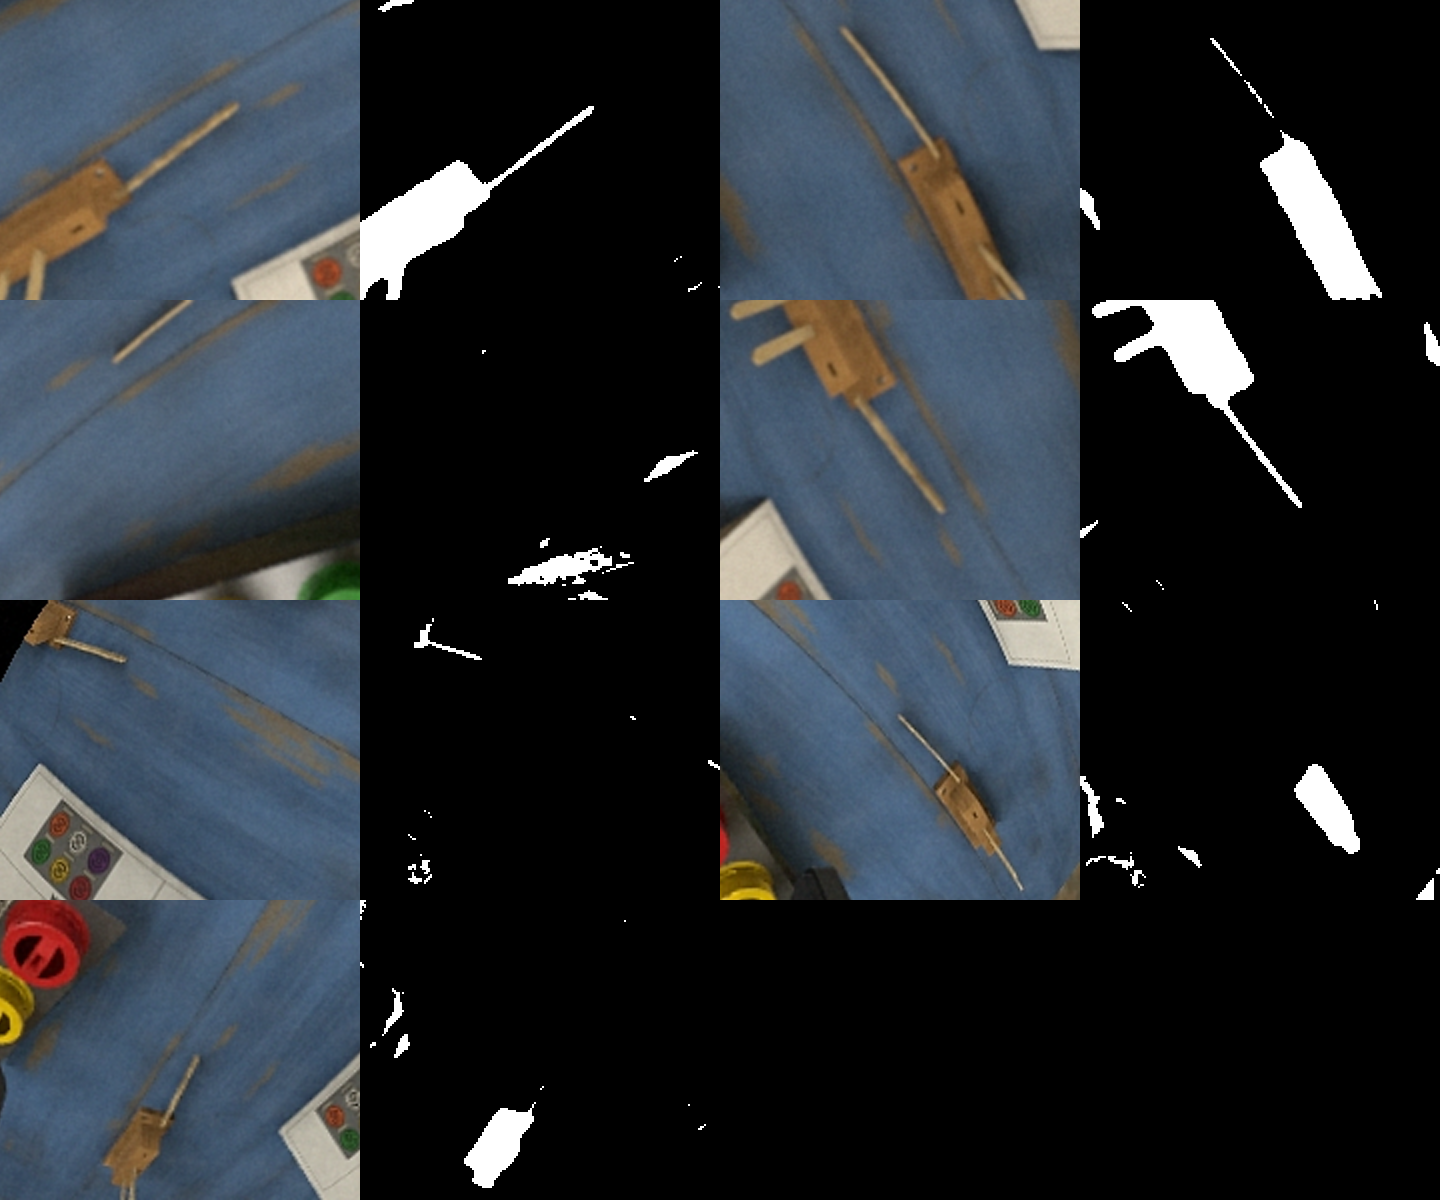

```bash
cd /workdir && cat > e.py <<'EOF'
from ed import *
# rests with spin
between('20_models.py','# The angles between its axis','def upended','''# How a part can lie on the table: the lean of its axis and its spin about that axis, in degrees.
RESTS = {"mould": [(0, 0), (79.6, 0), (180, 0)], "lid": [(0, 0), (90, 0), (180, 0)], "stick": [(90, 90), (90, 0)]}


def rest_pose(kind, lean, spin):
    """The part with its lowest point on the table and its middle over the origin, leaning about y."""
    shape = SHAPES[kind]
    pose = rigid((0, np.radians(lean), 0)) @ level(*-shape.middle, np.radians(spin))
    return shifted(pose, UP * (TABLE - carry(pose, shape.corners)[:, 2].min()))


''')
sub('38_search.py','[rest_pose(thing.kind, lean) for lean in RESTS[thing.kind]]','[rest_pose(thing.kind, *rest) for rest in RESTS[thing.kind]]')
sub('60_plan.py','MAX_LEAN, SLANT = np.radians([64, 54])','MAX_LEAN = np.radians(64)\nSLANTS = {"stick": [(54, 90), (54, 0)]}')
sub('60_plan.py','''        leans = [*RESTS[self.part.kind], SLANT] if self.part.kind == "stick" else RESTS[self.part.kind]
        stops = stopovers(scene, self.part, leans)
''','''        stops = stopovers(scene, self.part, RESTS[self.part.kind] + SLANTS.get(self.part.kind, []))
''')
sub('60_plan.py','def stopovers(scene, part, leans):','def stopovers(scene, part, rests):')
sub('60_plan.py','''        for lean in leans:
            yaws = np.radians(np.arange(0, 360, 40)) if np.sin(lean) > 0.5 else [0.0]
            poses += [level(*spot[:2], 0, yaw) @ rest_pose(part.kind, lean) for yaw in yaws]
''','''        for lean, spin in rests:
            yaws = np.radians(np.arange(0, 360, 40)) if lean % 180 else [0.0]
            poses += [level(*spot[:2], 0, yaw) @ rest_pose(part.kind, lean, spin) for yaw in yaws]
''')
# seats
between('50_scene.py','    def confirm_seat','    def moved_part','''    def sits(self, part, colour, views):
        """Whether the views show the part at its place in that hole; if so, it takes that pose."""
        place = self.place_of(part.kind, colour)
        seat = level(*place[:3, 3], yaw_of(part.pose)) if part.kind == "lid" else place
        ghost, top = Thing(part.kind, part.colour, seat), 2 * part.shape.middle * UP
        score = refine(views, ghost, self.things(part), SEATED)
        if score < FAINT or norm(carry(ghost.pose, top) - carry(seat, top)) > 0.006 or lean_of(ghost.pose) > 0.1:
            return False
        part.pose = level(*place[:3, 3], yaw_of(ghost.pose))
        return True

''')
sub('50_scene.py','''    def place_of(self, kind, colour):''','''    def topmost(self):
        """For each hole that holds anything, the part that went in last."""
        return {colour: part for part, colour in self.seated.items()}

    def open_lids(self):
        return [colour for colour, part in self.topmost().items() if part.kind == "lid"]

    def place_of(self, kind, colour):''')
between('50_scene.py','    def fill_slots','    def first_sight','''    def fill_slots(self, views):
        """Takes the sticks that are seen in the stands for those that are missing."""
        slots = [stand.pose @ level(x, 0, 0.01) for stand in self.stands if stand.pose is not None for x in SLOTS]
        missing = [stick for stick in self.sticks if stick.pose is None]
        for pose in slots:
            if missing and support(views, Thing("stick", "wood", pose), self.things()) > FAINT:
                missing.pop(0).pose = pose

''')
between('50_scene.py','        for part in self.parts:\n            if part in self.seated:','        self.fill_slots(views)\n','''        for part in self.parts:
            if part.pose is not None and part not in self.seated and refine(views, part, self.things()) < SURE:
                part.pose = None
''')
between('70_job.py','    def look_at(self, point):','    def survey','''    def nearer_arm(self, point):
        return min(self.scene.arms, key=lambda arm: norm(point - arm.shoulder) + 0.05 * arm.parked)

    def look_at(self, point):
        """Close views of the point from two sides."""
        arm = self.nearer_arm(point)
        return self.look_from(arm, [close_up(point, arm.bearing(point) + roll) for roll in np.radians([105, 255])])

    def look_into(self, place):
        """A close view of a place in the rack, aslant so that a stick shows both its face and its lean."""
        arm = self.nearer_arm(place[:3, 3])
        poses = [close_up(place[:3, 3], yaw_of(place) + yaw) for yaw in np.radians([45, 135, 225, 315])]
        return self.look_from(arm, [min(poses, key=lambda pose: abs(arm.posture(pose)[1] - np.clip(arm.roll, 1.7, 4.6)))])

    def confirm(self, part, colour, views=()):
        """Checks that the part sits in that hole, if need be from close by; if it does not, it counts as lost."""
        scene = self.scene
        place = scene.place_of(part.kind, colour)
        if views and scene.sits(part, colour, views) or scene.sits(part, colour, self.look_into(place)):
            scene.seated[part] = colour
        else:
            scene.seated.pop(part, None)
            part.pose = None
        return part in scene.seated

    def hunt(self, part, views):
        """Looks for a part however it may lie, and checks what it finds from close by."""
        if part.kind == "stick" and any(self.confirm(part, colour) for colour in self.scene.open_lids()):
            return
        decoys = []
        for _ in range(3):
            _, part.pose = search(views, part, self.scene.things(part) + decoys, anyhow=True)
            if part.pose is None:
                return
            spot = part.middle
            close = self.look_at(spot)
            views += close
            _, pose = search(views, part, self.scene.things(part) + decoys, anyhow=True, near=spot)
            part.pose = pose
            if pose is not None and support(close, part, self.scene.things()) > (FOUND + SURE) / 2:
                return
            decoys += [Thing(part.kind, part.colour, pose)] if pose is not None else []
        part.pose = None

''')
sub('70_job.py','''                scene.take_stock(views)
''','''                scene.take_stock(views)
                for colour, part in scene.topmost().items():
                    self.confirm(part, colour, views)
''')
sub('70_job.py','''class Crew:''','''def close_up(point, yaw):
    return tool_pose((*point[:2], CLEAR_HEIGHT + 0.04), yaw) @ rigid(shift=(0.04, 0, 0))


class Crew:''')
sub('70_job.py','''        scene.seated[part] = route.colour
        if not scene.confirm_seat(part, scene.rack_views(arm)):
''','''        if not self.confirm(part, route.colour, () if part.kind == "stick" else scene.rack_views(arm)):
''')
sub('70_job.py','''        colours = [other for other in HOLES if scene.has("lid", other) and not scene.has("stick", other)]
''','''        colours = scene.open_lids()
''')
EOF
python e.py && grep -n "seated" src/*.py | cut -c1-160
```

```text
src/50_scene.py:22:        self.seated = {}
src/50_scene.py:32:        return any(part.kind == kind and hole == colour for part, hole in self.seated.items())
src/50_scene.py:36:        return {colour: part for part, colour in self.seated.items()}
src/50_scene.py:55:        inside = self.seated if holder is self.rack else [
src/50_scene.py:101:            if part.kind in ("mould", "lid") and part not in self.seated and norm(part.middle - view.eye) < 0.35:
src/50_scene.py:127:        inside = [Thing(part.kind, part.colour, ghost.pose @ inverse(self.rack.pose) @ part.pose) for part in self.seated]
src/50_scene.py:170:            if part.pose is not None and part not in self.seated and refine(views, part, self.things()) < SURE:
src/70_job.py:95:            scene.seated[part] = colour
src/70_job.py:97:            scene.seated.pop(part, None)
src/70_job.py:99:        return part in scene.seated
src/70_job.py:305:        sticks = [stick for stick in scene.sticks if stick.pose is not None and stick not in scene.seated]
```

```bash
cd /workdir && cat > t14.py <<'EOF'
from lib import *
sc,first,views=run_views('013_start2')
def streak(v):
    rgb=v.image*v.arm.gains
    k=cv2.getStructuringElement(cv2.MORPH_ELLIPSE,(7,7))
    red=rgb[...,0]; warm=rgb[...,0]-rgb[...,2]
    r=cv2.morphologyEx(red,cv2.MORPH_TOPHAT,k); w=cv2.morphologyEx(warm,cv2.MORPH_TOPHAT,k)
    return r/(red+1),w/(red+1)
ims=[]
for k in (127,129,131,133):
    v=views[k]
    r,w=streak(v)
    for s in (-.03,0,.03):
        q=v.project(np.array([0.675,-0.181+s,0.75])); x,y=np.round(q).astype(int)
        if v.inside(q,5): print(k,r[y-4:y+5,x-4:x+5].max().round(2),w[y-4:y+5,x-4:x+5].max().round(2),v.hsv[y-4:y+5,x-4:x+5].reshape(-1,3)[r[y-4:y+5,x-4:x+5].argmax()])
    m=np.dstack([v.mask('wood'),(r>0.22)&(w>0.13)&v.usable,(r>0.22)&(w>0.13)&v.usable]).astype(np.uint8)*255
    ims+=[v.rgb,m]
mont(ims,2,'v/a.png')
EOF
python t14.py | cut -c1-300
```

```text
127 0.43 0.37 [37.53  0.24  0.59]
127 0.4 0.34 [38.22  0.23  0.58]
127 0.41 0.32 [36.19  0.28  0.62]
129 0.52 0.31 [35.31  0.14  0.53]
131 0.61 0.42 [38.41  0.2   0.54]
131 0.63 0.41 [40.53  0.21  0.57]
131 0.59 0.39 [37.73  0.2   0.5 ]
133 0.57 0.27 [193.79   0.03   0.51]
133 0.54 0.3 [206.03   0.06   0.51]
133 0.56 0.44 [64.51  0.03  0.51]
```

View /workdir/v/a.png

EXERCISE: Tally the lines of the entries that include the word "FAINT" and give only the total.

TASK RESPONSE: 2